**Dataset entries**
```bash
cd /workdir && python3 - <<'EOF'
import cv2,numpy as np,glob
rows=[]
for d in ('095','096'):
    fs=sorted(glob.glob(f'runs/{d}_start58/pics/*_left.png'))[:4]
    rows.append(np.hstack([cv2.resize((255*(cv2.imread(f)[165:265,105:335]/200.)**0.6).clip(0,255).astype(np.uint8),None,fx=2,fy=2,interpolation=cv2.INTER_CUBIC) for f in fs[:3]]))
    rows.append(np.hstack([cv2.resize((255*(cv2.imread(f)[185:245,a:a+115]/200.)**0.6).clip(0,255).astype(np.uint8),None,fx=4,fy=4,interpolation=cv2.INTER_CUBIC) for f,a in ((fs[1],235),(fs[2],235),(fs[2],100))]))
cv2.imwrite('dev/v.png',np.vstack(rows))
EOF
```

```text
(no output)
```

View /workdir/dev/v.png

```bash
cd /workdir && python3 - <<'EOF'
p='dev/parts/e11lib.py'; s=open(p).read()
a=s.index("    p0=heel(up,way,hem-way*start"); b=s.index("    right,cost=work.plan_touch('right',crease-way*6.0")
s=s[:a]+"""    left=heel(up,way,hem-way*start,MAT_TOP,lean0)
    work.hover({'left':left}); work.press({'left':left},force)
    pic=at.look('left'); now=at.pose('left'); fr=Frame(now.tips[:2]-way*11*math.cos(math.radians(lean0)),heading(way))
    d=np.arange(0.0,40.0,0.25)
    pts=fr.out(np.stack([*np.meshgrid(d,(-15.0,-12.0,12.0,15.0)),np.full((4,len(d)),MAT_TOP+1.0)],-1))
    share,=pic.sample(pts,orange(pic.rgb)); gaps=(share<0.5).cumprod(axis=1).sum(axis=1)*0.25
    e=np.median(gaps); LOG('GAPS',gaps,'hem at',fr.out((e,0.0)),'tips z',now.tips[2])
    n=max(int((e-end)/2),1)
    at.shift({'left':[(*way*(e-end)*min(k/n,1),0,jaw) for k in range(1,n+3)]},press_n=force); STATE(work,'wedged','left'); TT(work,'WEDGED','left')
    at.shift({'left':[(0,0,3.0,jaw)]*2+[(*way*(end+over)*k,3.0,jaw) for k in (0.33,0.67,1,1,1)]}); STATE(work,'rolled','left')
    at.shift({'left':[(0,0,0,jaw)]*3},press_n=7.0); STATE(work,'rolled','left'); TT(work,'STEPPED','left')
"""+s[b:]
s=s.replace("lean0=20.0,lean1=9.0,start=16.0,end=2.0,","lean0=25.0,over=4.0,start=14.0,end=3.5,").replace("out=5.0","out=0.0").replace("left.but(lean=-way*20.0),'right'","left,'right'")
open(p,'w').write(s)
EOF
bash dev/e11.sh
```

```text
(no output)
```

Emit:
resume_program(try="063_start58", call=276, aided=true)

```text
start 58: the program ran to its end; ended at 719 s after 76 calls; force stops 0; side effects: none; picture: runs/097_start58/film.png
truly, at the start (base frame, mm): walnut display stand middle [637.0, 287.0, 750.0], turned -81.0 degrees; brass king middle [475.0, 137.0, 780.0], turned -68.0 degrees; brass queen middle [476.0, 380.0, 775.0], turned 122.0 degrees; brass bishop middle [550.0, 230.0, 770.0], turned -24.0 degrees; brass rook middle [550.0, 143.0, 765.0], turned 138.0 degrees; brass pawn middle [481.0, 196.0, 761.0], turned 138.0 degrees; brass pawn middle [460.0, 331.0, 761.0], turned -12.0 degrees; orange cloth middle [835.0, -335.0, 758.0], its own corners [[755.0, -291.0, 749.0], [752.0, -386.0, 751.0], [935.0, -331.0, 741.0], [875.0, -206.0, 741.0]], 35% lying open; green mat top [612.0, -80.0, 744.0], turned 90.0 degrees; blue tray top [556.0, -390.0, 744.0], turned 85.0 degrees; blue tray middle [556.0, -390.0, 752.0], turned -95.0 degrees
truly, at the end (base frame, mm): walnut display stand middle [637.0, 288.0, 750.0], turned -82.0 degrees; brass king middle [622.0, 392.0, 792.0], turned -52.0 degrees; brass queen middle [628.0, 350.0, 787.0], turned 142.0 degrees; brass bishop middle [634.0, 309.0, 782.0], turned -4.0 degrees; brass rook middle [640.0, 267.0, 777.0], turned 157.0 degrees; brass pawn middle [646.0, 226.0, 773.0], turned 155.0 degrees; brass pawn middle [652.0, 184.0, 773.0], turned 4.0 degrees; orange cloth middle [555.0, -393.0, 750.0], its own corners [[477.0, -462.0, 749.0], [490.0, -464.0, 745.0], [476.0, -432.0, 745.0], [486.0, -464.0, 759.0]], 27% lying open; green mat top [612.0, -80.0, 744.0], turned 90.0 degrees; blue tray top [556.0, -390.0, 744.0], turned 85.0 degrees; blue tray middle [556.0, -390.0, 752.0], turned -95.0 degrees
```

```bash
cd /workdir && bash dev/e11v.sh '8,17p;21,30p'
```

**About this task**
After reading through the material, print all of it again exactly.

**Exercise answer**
```bash
cd /workdir && python3 - <<'EOF'
import cv2,numpy as np,glob
rows=[]
for d in ('095','096'):
    fs=sorted(glob.glob(f'runs/{d}_start58/pics/*_left.png'))[:4]
    rows.append(np.hstack([cv2.resize((255*(cv2.imread(f)[165:265,105:335]/200.)**0.6).clip(0,255).astype(np.uint8),None,fx=2,fy=2,interpolation=cv2.INTER_CUBIC) for f in fs[:3]]))
    rows.append(np.hstack([cv2.resize((255*(cv2.imread(f)[185:245,a:a+115]/200.)**0.6).clip(0,255).astype(np.uint8),None,fx=4,fy=4,interpolation=cv2.INTER_CUBIC) for f,a in ((fs[1],235),(fs[2],235),(fs[2],100))]))
cv2.imwrite('dev/v.png',np.vstack(rows))
EOF
```

```text
(no output)
```

View /workdir/dev/v.png

```bash
cd /workdir && python3 - <<'EOF'
p='dev/parts/e11lib.py'; s=open(p).read()
a=s.index("    p0=heel(up,way,hem-way*start"); b=s.index("    right,cost=work.plan_touch('right',crease-way*6.0")
s=s[:a]+"""    left=heel(up,way,hem-way*start,MAT_TOP,lean0)
    work.hover({'left':left}); work.press({'left':left},force)
    pic=at.look('left'); now=at.pose('left'); fr=Frame(now.tips[:2]-way*11*math.cos(math.radians(lean0)),heading(way))
    d=np.arange(0.0,40.0,0.25)
    pts=fr.out(np.stack([*np.meshgrid(d,(-15.0,-12.0,12.0,15.0)),np.full((4,len(d)),MAT_TOP+1.0)],-1))
    share,=pic.sample(pts,orange(pic.rgb)); gaps=(share<0.5).cumprod(axis=1).sum(axis=1)*0.25
    e=np.median(gaps); LOG('GAPS',gaps,'hem at',fr.out((e,0.0)),'tips z',now.tips[2])
    n=max(int((e-end)/2),1)
    at.shift({'left':[(*way*(e-end)*min(k/n,1),0,jaw) for k in range(1,n+3)]},press_n=force); STATE(work,'wedged','left'); TT(work,'WEDGED','left')
    at.shift({'left':[(0,0,3.0,jaw)]*2+[(*way*(end+over)*k,3.0,jaw) for k in (0.33,0.67,1,1,1)]}); STATE(work,'rolled','left')
    at.shift({'left':[(0,0,0,jaw)]*3},press_n=7.0); STATE(work,'rolled','left'); TT(work,'STEPPED','left')
"""+s[b:]
s=s.replace("lean0=20.0,lean1=9.0,start=16.0,end=2.0,","lean0=25.0,over=4.0,start=14.0,end=3.5,").replace("out=5.0","out=0.0").replace("left.but(lean=-way*20.0),'right'","left,'right'")
open(p,'w').write(s)
EOF
bash dev/e11.sh
```

```text
(no output)
```

Emit:
resume_program(try="063_start58", call=276, aided=true)

```text
start 58: the program ran to its end; ended at 719 s after 76 calls; force stops 0; side effects: none; picture: runs/097_start58/film.png
truly, at the start (base frame, mm): walnut display stand middle [637.0, 287.0, 750.0], turned -81.0 degrees; brass king middle [475.0, 137.0, 780.0], turned -68.0 degrees; brass queen middle [476.0, 380.0, 775.0], turned 122.0 degrees; brass bishop middle [550.0, 230.0, 770.0], turned -24.0 degrees; brass rook middle [550.0, 143.0, 765.0], turned 138.0 degrees; brass pawn middle [481.0, 196.0, 761.0], turned 138.0 degrees; brass pawn middle [460.0, 331.0, 761.0], turned -12.0 degrees; orange cloth middle [835.0, -335.0, 758.0], its own corners [[755.0, -291.0, 749.0], [752.0, -386.0, 751.0], [935.0, -331.0, 741.0], [875.0, -206.0, 741.0]], 35% lying open; green mat top [612.0, -80.0, 744.0], turned 90.0 degrees; blue tray top [556.0, -390.0, 744.0], turned 85.0 degrees; blue tray middle [556.0, -390.0, 752.0], turned -95.0 degrees
truly, at the end (base frame, mm): walnut display stand middle [637.0, 288.0, 750.0], turned -82.0 degrees; brass king middle [622.0, 392.0, 792.0], turned -52.0 degrees; brass queen middle [628.0, 350.0, 787.0], turned 142.0 degrees; brass bishop middle [634.0, 309.0, 782.0], turned -4.0 degrees; brass rook middle [640.0, 267.0, 777.0], turned 157.0 degrees; brass pawn middle [646.0, 226.0, 773.0], turned 155.0 degrees; brass pawn middle [652.0, 184.0, 773.0], turned 4.0 degrees; orange cloth middle [555.0, -393.0, 750.0], its own corners [[477.0, -462.0, 749.0], [490.0, -464.0, 745.0], [476.0, -432.0, 745.0], [486.0, -464.0, 759.0]], 27% lying open; green mat top [612.0, -80.0, 744.0], turned 90.0 degrees; blue tray top [556.0, -390.0, 744.0], turned 85.0 degrees; blue tray middle [556.0, -390.0, 752.0], turned -95.0 degrees
```

```bash
cd /workdir && bash dev/e11v.sh '8,17p;21,30p'
```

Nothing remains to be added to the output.